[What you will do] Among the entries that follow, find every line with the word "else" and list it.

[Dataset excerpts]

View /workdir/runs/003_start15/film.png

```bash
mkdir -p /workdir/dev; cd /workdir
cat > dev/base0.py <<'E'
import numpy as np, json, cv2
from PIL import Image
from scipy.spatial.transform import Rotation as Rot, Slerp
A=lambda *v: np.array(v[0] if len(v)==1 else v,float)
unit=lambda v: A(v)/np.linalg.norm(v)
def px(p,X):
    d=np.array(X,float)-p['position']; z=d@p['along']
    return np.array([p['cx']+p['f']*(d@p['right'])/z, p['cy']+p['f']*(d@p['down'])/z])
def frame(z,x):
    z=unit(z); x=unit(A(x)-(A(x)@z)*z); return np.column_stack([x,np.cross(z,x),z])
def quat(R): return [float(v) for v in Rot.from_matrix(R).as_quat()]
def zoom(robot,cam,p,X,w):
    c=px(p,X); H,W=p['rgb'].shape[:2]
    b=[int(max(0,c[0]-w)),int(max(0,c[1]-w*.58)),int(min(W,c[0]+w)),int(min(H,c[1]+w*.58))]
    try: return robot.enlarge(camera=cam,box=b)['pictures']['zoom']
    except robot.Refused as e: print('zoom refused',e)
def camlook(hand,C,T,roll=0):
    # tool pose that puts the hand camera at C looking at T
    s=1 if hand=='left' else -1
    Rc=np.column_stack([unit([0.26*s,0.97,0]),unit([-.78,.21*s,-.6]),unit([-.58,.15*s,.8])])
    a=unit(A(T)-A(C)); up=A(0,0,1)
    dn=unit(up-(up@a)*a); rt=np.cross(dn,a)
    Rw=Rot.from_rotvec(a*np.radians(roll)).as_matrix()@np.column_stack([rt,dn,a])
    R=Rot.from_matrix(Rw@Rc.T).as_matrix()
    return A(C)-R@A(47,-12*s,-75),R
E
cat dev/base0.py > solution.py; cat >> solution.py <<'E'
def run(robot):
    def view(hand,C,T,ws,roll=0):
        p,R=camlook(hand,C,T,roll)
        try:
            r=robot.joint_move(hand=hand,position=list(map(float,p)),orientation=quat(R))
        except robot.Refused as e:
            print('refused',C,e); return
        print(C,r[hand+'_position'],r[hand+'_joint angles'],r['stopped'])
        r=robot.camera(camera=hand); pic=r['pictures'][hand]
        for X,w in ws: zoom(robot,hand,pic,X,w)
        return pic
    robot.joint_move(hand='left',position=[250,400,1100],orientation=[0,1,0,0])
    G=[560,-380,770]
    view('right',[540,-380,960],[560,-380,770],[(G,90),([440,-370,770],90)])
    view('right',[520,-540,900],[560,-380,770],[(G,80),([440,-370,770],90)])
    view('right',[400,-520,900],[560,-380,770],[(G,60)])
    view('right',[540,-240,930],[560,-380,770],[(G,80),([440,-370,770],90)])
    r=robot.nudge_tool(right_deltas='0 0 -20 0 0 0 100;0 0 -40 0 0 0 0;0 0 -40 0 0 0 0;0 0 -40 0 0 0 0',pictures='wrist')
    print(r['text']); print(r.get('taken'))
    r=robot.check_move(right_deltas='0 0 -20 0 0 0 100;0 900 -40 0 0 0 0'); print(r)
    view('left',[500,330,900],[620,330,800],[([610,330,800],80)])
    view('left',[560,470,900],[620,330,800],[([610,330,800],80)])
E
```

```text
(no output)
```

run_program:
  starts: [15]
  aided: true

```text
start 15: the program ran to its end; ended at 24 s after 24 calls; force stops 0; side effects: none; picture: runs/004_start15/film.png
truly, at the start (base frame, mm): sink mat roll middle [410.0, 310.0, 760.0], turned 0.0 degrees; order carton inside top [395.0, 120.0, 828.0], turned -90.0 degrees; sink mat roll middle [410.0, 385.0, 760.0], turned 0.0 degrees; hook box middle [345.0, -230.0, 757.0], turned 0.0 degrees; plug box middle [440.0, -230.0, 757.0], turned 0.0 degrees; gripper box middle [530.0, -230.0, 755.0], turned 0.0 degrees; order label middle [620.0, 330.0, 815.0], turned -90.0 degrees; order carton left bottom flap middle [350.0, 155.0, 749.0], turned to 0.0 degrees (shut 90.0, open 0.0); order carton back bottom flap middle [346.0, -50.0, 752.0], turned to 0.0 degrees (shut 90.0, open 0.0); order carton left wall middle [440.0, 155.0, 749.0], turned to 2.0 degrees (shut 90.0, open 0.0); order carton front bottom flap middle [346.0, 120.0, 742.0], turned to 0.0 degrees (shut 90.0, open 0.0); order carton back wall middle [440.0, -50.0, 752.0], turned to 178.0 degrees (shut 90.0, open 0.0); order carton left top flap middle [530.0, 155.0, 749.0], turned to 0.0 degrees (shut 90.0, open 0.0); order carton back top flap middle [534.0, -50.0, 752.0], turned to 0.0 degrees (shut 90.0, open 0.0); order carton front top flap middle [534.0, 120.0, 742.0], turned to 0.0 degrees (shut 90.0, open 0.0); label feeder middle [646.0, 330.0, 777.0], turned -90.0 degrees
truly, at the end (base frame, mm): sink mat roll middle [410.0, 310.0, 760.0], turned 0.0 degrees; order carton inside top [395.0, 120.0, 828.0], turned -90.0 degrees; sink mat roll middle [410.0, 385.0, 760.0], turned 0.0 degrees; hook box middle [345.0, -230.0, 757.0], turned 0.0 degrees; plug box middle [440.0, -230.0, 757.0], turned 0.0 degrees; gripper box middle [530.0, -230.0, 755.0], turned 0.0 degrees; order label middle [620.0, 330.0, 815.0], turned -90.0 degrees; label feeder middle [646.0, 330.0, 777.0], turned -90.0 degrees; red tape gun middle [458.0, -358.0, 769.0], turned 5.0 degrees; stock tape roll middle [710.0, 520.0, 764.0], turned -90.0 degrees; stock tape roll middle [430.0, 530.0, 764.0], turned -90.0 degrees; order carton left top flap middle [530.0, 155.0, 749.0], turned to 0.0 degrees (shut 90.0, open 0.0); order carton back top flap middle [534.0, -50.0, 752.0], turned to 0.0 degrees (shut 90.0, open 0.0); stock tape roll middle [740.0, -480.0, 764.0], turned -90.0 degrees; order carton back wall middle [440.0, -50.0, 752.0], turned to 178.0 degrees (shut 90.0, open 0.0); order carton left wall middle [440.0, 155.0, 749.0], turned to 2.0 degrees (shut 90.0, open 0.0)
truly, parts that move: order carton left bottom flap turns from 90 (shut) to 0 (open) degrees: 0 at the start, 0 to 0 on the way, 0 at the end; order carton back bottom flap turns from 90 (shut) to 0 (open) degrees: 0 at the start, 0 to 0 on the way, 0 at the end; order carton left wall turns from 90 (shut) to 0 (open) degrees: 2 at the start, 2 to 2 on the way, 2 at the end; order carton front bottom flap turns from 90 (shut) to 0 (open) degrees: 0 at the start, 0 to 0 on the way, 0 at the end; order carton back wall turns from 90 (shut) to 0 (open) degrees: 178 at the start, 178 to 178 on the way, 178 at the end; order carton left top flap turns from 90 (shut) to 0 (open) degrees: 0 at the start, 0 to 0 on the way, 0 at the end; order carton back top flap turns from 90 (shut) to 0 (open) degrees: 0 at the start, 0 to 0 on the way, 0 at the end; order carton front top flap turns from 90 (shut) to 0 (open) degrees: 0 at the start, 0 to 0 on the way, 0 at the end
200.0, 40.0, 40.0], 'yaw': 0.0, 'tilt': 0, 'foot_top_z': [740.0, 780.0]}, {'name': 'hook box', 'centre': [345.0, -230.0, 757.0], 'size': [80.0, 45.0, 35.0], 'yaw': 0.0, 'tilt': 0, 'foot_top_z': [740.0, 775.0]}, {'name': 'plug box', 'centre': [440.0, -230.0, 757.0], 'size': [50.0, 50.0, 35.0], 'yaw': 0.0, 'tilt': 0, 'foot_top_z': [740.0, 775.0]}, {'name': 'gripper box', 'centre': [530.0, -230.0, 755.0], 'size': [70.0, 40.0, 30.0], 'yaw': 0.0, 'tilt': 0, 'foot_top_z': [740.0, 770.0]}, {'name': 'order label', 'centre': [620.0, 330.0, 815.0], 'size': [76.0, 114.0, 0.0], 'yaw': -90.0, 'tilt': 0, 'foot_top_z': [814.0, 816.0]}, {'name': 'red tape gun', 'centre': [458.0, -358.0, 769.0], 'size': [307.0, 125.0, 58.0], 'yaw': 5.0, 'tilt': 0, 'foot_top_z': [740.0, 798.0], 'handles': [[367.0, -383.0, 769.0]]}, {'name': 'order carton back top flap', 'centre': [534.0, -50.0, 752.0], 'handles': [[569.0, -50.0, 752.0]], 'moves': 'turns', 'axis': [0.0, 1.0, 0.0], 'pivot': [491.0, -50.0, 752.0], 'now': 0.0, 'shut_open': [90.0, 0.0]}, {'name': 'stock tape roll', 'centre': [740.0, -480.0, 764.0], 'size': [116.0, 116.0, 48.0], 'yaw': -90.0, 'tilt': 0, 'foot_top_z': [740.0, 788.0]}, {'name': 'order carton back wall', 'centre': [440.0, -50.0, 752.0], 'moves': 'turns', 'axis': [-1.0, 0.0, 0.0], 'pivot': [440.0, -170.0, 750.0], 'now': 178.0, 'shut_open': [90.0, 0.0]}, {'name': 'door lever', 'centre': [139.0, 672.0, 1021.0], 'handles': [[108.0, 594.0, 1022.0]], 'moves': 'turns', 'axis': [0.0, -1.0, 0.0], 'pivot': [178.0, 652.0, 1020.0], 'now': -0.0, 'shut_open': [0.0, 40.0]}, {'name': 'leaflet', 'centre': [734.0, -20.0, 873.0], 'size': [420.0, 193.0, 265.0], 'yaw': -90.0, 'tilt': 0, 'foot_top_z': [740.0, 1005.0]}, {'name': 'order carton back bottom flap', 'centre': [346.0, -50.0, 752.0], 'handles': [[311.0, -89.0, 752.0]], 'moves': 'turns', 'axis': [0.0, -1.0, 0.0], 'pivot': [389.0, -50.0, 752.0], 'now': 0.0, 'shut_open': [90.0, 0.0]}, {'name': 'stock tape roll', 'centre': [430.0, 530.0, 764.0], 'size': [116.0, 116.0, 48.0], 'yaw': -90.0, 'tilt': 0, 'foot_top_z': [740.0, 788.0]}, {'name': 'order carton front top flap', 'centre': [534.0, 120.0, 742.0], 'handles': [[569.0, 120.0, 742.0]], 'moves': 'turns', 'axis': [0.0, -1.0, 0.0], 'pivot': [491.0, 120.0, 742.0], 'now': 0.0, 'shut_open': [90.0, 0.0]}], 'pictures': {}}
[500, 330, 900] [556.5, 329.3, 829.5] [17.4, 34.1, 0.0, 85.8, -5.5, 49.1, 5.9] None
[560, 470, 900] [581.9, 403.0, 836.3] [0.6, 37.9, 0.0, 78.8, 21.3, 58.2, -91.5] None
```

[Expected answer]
A=lambda *v: np.array(v[0] if len(v)==1 else v,float)
    s=1 if hand=='left' else -1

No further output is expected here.